A reasonable inference may be drawn from the evidence that the widow was the subject of social attention and admiration of her several male customers and visitors, including Tony George, age 25; defendant, age 22; and the deceased Harold (also called Harry) Borden, about 40 years of age.

The evidence without dispute shows that Tony George and the deceased, Harry Borden, went in search of defendant a short *422 time before the defendant came to the Cur-bow trailer home. Defendant’s arrival was at approximately 7:30 P.M. on Thursday night, June 10, 1971. Following a reasonable interval of time an argument and 'scuffle, engendered by ill temperament, ensued between Borden and the defendant. The demonstration was in a measure activated by alcoholic beverages which both participants had consumed. It was probably touched off, as the record indicates, by the admiration of both for the widow. A reasonable inference may be drawn from the evidence that both were competitive candidates for the social admiration and attention of the widow who had acted as their hostess on previous occasions.

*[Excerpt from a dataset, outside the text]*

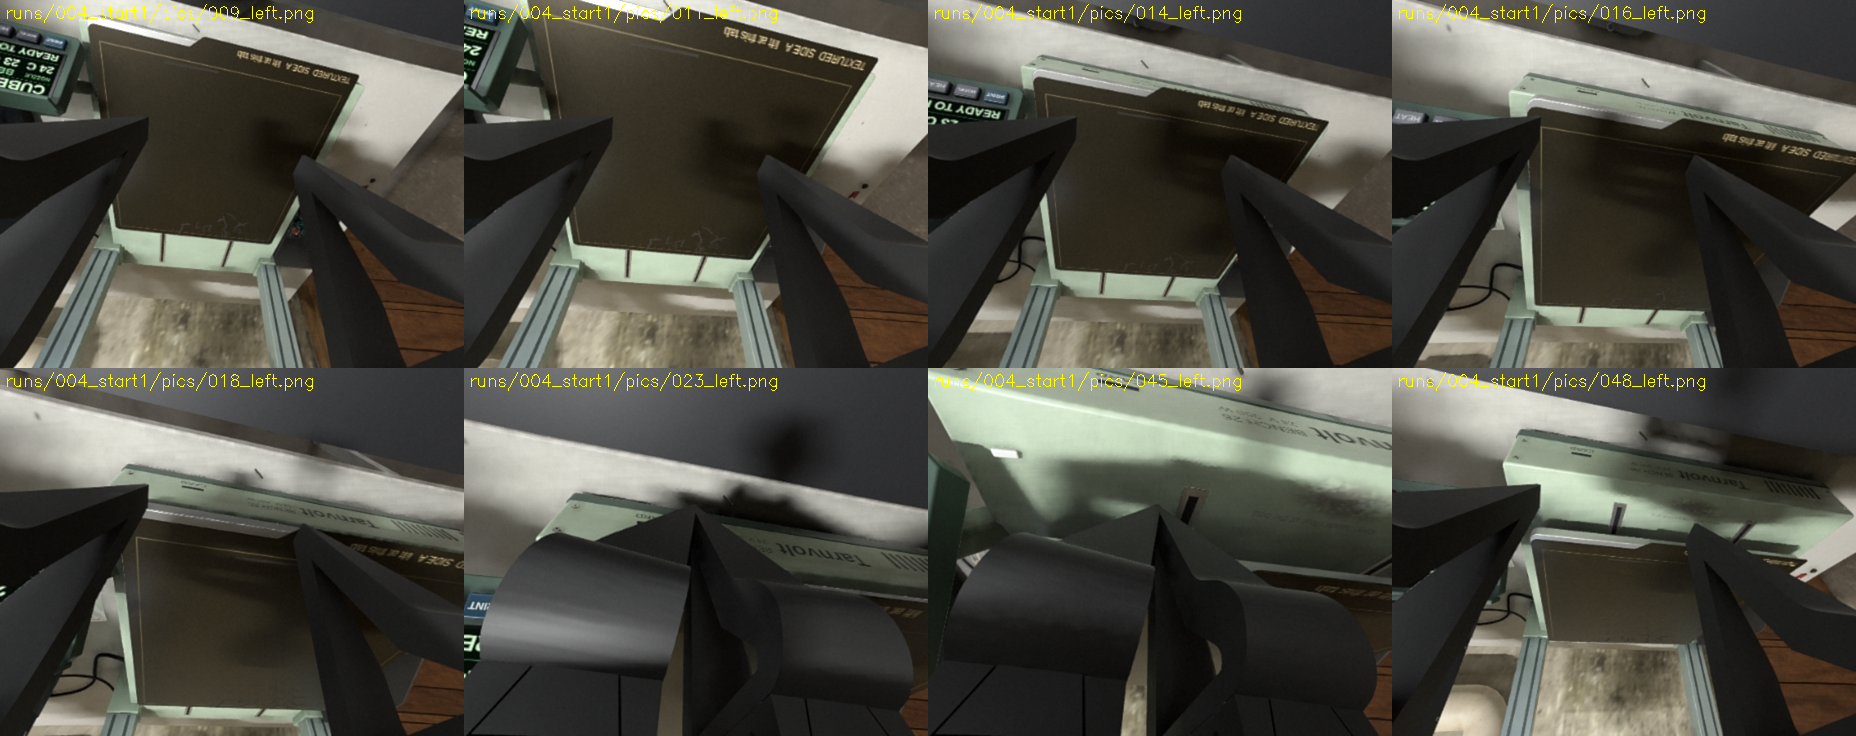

After the fracas between the defendant and Borden had subsided, Tony George, the defendant and Borden got in the front seat of Borden’s Chevrolet automobile and proceeded to the trailer home of defendant’s father some distance away where defendant procured his father’s shotgun (with pump operation). The three left in the Chevrolet with defendant driving, Borden in the middle, and George on the outside of the front seat. When they reached an isolated spot on a rural road later in the night, a remark was made which kindled another flare of tempers. Borden reached in the pocket on the dashboard for a knife. George testified that he took the knife from Borden and kept it. Defendant contended that George did not retrieve the knife from Borden.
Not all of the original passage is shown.